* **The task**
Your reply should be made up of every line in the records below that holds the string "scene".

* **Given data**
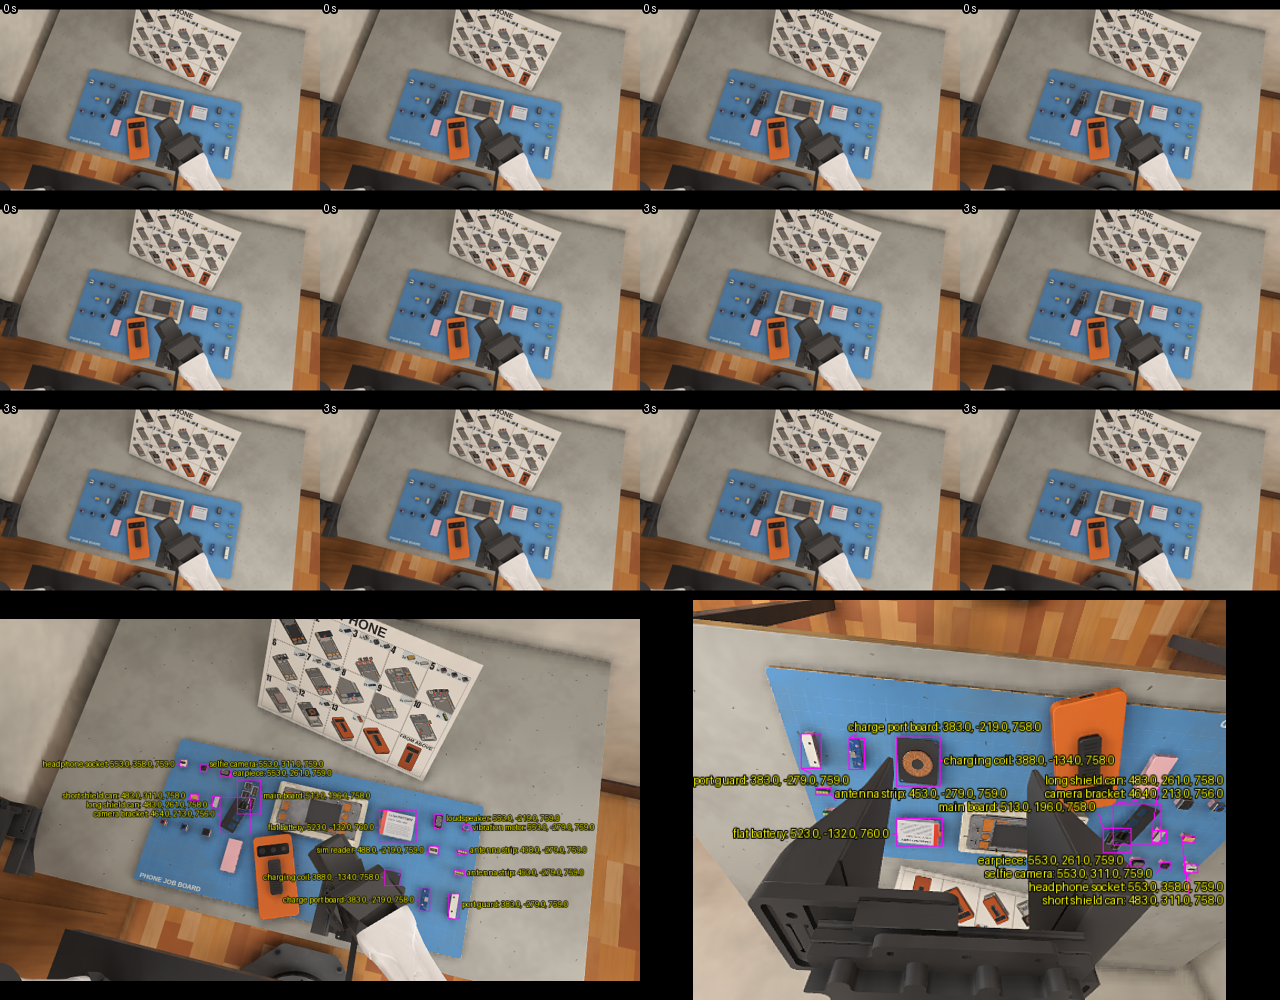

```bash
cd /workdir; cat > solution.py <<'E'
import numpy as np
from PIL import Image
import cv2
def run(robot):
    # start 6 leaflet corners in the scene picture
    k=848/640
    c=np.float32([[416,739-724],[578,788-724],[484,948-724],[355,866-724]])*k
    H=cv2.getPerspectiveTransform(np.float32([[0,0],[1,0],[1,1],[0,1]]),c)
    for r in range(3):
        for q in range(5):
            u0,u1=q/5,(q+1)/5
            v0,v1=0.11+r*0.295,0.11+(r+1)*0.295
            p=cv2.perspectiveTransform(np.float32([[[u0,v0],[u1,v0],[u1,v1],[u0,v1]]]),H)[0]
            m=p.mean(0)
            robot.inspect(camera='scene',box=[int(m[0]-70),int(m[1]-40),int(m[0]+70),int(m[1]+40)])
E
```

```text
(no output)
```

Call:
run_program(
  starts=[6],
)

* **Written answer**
    # start 6 leaflet corners in the scene picture
            robot.inspect(camera='scene',box=[int(m[0]-70),int(m[1]-40),int(m[0]+70),int(m[1]+40)])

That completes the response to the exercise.